The formal study of generations has gradually developed, largely controlled by baby boomers who named those, like me, who preceded them “traditionalists” or “the silent generation”, names it seemed to me that reflected a subtle snarkiness. Even more amusingly, the generation that followed was so mysterious to them that they called it “Gen X”, creating a pattern with subsequent generations now named Gen Y, Gen Z and Gen Alpha (see, we get to start all over…). Millennials, who challenged the number dominance of the baby boomers, set their own parameters, and are called millennials more often than Gen Y.


These generational groupings are germane to longevity, as selected traditionalists and baby boomers persist as the persons controlling and exercising power over all these groups. I saw then and still see very little baton passing and I watch emerging generations waiting in the wings, wondering if they will ever have access to the exercise of power and direct influence. They have often observed to me: “We have to wait until they die”. The first time someone said that to me, I was shaken; I have heard it so often now that I rarely flinch.


We humans may indeed achieve even more extended longevity. The greater challenge, I believe, is what we think humans do with the added years. Apparently, passing batons or supporting and mentoring emerging generations is not as common as one might hope. Even with mentoring there may be strings attached. As one Gen X person shared with me, describing her hope for support from her baby boomer bosses: “They aren’t really mentoring me; they will help you out if you promise to do everything exactly as they did it and keep their pet initiatives alive. They are trying to create clones of themselves.”


More recently, many Gen Z persons have shared with me that they don’t ask older persons for help because they get lectures or criticism, much as the millennials once observed. Gen Z persons, it has seemed to me, have no intention of furthering the patterns, values or projects of those how preceded them. They want a different, and as they see it, better world. It is their view that the world being handed to them is something of a mess and they will need to fix it…a lot!


When I was personally trying to figure out how one becomes not just an old person but takes on the wisdom work of being an elder, one insight struck me as fairly reliable: elders serve by leaving center stage and becoming resources for the next generation of leaders who can then step forward to imagine and lead, to take center stage. This wisdom work may start with their relationships with their grandchildren or comparable surrogates, however in time it expands to all young people who are creating the future.


I feel distressed when I see increasingly large numbers of aging persons clinging to center stage, convinced that they are essential, and perpetuating phenomena and patterns we already know aren’t working all that well. I view this as a longevity nightmare. Not all, perhaps not even most aging or old persons are becoming elders. We need elders though, not old people committed to never adapting to their aging or the certitude of their death.
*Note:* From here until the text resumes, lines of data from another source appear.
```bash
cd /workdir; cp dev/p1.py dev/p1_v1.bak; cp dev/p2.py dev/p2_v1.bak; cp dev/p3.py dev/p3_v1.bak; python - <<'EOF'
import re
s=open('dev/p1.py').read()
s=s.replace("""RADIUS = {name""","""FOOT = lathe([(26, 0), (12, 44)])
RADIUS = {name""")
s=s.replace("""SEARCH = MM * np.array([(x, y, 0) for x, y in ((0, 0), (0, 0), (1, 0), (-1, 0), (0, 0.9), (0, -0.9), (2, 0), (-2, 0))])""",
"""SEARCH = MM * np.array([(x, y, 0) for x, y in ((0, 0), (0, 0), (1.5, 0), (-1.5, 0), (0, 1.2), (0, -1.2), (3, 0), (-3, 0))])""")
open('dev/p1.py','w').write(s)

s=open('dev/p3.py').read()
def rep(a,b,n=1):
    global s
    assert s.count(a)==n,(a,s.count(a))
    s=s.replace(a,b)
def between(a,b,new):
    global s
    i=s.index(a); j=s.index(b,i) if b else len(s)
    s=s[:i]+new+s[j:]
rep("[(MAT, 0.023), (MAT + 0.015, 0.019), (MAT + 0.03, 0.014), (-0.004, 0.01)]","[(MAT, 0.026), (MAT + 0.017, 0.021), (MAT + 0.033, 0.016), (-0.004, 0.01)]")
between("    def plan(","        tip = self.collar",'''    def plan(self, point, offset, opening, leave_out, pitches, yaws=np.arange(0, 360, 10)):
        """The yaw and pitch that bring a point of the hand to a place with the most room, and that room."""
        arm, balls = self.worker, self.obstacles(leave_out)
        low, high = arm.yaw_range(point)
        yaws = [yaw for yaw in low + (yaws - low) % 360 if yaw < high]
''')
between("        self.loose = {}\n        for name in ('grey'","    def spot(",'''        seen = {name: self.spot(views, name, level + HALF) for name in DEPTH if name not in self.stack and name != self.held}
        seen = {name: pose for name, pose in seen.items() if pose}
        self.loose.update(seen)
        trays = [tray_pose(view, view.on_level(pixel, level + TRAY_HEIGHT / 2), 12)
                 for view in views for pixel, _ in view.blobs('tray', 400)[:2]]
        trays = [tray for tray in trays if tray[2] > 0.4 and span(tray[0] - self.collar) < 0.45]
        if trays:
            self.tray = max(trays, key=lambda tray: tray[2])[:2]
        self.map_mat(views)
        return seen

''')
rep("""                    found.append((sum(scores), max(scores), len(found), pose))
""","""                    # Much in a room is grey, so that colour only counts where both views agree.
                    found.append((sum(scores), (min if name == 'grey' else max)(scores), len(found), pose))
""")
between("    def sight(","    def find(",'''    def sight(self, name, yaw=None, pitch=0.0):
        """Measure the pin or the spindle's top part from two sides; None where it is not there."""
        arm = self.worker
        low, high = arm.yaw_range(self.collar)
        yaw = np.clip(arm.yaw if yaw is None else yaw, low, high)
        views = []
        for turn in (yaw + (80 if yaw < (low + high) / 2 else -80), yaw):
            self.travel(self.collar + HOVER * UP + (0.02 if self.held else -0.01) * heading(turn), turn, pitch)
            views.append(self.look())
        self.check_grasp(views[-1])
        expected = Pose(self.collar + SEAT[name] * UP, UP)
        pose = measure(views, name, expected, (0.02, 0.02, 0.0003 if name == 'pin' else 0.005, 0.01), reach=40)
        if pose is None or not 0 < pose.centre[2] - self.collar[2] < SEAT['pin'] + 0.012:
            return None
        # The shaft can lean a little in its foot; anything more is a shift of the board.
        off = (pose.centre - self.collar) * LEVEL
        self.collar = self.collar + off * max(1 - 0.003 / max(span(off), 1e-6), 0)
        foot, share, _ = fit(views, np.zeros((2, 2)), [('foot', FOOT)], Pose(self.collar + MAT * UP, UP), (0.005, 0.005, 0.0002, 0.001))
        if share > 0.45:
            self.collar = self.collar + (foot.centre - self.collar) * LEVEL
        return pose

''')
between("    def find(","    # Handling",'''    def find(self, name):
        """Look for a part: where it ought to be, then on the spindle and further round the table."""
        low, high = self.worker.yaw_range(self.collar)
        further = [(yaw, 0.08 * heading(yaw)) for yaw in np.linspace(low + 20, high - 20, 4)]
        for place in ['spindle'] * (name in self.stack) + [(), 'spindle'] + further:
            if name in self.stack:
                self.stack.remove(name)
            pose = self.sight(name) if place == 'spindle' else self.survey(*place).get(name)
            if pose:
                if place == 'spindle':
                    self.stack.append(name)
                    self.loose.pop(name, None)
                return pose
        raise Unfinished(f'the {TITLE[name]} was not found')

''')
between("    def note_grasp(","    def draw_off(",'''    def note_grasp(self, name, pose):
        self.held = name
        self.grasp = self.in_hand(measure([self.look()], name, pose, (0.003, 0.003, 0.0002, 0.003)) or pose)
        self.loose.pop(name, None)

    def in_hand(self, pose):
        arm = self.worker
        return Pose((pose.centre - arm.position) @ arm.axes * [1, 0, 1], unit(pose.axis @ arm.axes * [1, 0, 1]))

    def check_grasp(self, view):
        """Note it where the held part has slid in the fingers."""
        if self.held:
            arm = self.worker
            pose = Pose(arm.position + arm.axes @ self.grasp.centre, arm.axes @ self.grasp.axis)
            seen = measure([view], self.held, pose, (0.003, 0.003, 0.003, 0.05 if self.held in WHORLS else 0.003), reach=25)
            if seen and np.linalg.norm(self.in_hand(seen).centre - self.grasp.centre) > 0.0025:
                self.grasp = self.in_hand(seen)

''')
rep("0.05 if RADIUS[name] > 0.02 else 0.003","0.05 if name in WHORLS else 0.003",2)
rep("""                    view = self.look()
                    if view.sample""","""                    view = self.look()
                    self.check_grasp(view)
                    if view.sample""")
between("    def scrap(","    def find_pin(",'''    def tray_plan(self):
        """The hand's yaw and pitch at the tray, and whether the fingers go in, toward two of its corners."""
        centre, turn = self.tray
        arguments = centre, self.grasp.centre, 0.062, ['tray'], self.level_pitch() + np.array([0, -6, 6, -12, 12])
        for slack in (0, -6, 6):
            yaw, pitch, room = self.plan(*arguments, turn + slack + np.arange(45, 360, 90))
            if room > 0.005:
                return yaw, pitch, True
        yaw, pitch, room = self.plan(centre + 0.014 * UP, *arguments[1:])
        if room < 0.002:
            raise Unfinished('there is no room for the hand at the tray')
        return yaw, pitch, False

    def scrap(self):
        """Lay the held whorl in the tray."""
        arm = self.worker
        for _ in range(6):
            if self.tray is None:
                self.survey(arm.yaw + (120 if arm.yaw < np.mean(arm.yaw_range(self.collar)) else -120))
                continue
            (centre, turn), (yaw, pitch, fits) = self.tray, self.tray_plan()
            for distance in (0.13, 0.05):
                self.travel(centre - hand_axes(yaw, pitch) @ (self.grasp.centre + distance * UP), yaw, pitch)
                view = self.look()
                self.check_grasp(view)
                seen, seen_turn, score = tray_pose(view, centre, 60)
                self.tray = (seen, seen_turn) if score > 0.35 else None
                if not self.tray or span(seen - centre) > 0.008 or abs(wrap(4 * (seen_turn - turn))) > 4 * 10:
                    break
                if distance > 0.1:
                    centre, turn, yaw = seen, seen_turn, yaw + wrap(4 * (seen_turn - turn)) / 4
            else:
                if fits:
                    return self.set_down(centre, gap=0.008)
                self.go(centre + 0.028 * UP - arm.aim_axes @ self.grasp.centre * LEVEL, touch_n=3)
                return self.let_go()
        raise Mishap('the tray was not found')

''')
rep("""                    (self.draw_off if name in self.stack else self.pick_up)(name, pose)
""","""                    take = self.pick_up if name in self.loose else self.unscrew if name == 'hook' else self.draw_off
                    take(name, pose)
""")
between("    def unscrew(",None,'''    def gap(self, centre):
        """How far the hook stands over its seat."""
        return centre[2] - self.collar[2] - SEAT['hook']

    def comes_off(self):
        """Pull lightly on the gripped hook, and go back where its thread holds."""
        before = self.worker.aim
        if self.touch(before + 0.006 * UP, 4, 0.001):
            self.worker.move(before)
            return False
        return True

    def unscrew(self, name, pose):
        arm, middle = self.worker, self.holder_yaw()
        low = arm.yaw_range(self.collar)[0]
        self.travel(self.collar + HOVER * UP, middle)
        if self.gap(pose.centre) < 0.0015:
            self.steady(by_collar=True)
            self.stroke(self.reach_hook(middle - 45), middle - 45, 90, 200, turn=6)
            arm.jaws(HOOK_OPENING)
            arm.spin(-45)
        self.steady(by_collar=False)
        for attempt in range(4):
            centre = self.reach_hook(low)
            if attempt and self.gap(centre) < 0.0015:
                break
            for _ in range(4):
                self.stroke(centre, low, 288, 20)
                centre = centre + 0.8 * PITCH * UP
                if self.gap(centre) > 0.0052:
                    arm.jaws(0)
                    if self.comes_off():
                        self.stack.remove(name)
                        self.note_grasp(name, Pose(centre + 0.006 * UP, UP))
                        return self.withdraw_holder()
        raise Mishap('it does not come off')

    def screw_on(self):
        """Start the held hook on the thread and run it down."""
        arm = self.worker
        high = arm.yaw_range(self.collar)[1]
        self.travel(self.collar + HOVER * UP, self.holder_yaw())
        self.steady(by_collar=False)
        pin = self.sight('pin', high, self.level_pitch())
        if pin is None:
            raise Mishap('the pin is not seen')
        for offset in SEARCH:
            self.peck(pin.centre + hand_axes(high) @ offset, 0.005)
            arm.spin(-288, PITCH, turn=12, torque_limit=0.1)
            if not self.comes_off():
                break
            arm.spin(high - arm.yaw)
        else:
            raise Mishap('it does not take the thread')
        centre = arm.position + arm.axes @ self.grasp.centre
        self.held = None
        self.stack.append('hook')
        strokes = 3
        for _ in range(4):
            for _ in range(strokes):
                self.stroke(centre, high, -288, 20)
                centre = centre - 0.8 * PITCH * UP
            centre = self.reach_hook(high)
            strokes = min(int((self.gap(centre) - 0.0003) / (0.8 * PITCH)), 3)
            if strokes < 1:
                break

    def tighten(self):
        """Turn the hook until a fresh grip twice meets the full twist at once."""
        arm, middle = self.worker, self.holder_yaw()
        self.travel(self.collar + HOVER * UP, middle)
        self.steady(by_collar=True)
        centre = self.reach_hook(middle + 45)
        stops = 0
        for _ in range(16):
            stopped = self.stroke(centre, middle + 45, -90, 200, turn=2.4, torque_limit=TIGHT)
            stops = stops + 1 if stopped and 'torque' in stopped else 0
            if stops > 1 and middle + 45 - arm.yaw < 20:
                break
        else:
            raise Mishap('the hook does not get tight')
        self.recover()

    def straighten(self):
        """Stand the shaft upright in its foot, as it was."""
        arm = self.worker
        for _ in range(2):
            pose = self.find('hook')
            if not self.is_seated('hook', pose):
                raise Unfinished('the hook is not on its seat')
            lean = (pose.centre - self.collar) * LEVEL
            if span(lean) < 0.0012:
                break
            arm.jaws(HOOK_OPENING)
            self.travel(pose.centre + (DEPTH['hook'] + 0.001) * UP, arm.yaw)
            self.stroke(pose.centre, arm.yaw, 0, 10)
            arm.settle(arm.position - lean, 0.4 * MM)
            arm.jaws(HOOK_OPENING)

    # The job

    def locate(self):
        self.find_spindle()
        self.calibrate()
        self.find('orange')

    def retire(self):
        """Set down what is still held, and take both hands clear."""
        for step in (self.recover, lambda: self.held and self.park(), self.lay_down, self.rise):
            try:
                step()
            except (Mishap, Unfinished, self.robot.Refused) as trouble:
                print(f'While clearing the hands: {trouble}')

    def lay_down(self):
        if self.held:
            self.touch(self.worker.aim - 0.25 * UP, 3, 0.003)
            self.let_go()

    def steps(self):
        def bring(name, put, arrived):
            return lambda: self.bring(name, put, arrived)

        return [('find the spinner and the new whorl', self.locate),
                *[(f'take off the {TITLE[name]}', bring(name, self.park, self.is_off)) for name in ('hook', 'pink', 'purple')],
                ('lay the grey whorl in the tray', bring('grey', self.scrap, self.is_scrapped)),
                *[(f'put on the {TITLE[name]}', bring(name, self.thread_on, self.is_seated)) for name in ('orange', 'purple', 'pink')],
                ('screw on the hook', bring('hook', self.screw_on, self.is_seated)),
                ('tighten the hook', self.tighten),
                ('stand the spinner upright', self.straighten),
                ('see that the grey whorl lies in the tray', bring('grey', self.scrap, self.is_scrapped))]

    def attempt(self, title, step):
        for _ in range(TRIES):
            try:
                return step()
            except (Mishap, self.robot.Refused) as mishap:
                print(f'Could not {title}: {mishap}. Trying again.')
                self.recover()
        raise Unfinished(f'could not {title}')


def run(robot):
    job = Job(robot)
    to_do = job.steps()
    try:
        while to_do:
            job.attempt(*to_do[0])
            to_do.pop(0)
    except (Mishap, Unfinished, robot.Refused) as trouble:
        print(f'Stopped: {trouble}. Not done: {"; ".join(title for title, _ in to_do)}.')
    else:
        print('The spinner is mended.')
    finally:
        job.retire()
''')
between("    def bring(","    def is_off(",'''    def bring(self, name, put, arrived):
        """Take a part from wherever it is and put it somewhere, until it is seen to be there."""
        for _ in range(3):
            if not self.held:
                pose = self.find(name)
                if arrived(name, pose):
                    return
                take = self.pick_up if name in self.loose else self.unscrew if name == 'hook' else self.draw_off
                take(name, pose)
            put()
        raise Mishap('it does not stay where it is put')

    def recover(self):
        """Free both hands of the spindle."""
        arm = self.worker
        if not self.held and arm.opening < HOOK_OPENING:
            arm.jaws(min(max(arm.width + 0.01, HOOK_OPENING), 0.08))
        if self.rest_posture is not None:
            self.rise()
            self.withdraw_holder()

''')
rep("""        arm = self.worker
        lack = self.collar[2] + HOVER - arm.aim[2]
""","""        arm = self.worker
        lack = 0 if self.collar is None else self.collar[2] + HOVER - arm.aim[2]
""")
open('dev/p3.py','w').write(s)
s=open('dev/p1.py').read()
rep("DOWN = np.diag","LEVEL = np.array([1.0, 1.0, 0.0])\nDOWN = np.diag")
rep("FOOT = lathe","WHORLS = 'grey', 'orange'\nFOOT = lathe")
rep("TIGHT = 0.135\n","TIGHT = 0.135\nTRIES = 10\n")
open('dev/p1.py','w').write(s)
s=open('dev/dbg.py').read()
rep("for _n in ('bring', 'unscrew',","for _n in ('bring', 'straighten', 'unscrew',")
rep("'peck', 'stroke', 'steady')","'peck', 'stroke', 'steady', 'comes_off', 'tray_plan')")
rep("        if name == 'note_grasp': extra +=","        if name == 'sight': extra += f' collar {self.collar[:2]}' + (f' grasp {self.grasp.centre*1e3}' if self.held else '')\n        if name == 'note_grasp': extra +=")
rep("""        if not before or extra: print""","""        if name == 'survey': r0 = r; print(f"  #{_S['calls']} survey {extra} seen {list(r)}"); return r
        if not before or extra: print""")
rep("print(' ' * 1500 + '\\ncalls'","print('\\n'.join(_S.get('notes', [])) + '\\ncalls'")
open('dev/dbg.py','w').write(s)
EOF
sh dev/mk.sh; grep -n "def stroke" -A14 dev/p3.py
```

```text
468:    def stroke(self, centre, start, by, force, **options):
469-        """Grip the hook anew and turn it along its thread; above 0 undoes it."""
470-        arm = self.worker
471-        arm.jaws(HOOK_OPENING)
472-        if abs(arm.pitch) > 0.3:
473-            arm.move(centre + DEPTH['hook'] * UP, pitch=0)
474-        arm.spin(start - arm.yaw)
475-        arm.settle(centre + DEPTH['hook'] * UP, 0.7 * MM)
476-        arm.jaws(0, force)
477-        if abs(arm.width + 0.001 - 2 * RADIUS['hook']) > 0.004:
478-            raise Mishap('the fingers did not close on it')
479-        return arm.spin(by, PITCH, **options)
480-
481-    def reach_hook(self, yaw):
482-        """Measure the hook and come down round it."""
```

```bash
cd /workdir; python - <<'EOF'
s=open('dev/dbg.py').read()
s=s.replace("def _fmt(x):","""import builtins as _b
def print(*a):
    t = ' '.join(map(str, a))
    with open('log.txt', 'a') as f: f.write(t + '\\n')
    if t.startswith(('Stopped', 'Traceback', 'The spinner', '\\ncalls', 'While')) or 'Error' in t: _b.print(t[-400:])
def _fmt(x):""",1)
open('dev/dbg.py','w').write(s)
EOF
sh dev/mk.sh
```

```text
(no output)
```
As is perhaps self-evident, with all these aging people we are accumulating, if several would choose to become elders or what I call wisdom workers, we could have an amazing planetary shift. Our young would have several persons as mentors, supporters, even cheerleaders and coaches. It could create a golden era where we have so many dedicated elders that we could create rapid and constructive change, resolving seemingly insoluble problems. Elders could provide history and knowledge, but more importantly wisdom about what may or may not work. The young could imagine beyond the limits of past thinking and doing.


So, longevity could be amazing. I have to admit though, I would like somewhat more thoughtful and robust reflections about why all these people are extending their lives and what it really means for the world we live in. Perhaps more significantly, I would like thoughtful and robust reflections about what alternatives exist to absorb all these old people who do not appear interested in becoming elders, but rather primarily in extending their lives and not dying. What are they trying to achieve, and why? It’s a really good question.


“The quality, not the longevity of one’s live is what is important”.